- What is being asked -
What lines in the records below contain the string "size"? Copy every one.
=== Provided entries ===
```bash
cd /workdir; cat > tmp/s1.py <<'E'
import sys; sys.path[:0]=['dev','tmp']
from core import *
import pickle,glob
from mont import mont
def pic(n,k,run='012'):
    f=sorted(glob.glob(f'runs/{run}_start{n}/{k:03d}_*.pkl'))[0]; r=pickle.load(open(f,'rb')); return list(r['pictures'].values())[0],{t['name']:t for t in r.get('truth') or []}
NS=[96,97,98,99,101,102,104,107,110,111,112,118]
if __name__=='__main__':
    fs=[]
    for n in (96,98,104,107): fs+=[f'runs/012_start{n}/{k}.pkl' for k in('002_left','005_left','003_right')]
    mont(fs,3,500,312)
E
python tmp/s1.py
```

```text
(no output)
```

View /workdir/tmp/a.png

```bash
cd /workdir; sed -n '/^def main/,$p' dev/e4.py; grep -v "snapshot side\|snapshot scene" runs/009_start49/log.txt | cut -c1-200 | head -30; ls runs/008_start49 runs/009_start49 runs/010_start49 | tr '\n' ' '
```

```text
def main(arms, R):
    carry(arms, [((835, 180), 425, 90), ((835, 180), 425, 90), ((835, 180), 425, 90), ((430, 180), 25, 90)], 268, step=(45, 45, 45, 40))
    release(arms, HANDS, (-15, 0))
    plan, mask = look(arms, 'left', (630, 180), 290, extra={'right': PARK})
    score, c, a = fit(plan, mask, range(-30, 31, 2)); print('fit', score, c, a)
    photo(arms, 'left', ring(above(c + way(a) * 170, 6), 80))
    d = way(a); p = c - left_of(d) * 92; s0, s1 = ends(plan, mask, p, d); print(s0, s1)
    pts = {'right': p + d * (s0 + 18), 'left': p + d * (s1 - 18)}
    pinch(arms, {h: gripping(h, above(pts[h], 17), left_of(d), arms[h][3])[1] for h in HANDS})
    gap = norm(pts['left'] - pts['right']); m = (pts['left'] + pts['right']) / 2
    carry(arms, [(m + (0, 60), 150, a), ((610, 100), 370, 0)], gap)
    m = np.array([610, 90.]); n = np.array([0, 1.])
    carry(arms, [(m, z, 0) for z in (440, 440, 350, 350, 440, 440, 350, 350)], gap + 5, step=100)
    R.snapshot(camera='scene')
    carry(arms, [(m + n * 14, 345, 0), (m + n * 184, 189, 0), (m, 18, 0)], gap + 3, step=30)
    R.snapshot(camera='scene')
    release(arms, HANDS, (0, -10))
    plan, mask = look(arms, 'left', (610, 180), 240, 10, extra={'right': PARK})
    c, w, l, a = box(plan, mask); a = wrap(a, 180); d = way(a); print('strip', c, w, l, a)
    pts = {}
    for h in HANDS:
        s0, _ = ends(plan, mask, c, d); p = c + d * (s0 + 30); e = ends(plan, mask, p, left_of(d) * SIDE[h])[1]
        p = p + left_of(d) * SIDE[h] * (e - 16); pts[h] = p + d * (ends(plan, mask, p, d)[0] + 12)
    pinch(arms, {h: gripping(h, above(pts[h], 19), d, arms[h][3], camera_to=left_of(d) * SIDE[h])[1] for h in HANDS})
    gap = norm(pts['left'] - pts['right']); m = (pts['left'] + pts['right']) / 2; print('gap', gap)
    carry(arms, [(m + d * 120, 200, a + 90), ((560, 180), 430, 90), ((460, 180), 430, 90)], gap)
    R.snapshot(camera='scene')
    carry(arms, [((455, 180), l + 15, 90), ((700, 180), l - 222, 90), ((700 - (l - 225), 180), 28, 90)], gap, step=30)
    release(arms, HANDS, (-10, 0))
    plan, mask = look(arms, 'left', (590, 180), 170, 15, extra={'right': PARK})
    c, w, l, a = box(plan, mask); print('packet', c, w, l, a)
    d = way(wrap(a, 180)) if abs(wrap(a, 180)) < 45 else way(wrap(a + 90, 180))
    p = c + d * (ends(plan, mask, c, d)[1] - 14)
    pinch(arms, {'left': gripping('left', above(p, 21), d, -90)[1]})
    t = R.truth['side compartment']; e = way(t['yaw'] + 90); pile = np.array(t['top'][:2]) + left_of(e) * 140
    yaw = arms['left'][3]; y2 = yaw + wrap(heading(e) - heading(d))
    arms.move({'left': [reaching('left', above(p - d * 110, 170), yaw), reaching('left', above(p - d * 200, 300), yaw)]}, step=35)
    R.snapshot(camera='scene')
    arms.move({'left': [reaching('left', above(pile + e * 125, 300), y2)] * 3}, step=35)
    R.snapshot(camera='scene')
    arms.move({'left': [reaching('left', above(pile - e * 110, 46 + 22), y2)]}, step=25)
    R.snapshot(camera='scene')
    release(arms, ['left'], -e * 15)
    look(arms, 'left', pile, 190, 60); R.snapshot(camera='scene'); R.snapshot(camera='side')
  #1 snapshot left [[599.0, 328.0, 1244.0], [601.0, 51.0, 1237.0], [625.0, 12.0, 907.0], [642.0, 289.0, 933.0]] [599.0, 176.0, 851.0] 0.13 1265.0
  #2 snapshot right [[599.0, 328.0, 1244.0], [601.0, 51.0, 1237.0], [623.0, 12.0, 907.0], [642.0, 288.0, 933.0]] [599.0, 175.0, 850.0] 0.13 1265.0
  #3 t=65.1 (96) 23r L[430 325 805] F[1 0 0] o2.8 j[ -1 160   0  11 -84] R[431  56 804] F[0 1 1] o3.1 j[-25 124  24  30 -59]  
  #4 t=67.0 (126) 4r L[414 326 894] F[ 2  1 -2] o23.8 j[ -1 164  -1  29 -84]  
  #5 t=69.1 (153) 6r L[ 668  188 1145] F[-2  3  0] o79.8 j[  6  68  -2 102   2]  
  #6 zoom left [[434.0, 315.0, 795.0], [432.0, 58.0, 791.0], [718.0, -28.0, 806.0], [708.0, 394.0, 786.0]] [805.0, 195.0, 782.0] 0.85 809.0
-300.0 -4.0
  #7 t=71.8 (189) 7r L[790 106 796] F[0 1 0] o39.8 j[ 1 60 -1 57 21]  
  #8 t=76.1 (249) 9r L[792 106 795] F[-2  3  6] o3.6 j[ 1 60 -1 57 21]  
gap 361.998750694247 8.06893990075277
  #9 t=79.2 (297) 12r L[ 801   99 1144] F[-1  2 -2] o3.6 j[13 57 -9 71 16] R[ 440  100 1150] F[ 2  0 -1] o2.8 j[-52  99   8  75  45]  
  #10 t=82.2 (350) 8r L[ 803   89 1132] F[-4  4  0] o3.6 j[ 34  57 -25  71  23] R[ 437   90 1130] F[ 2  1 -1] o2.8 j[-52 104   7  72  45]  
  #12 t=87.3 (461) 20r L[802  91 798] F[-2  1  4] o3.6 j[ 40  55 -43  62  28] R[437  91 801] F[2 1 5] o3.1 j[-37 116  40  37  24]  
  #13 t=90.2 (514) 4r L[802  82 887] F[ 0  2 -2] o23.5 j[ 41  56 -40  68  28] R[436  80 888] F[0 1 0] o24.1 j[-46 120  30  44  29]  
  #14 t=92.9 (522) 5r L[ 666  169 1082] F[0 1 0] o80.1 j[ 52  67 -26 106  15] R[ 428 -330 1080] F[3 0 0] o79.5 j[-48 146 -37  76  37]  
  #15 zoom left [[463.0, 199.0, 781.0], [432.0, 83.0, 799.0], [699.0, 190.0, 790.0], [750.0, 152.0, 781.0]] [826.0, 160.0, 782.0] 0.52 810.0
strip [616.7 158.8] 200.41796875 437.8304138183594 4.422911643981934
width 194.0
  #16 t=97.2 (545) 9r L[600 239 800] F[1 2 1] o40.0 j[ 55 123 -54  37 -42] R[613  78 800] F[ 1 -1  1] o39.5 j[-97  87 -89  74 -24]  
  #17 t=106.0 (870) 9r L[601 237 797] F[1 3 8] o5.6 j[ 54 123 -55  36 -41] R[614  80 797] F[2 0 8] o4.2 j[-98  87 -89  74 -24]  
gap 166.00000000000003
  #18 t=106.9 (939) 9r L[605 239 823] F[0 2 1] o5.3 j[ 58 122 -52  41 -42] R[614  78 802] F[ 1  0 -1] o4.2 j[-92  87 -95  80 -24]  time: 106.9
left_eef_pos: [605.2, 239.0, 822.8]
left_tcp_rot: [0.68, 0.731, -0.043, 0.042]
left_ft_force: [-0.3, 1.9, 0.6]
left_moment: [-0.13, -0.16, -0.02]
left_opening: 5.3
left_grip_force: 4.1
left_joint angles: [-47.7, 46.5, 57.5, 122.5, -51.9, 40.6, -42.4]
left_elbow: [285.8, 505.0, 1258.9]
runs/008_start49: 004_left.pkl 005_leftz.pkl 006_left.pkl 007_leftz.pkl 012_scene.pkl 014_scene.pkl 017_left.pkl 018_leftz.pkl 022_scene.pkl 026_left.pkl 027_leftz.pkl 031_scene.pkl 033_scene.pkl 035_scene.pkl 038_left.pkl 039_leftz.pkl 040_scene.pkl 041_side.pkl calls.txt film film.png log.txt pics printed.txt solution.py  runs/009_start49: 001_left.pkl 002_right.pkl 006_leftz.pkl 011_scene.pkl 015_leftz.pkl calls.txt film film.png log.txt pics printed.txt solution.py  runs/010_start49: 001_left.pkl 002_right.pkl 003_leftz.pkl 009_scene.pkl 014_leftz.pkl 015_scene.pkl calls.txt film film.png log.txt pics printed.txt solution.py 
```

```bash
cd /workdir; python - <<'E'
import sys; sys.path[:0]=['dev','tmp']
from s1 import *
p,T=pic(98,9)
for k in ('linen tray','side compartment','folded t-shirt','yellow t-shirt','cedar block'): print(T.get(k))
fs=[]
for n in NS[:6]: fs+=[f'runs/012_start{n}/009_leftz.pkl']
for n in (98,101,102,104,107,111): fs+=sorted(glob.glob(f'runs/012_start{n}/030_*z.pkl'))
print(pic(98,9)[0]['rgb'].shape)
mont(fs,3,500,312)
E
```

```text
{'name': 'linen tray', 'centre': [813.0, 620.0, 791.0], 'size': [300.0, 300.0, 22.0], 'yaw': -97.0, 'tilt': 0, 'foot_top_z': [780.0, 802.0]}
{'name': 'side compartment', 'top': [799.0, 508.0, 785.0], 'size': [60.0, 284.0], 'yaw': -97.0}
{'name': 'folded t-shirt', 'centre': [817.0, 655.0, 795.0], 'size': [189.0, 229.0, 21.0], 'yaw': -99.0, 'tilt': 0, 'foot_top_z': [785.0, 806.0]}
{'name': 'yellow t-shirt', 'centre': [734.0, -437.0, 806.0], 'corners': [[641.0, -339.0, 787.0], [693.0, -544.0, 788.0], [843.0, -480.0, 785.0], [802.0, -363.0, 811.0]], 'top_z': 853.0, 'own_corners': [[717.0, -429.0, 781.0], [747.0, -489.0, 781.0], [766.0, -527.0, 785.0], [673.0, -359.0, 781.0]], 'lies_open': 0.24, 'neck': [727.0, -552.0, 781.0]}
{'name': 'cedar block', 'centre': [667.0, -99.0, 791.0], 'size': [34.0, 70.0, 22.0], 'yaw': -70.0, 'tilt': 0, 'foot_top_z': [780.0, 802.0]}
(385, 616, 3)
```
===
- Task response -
{'name': 'linen tray', 'centre': [813.0, 620.0, 791.0], 'size': [300.0, 300.0, 22.0], 'yaw': -97.0, 'tilt': 0, 'foot_top_z': [780.0, 802.0]}
{'name': 'side compartment', 'top': [799.0, 508.0, 785.0], 'size': [60.0, 284.0], 'yaw': -97.0}
{'name': 'folded t-shirt', 'centre': [817.0, 655.0, 795.0], 'size': [189.0, 229.0, 21.0], 'yaw': -99.0, 'tilt': 0, 'foot_top_z': [785.0, 806.0]}
{'name': 'cedar block', 'centre': [667.0, -99.0, 791.0], 'size': [34.0, 70.0, 22.0], 'yaw': -70.0, 'tilt': 0, 'foot_top_z': [780.0, 802.0]}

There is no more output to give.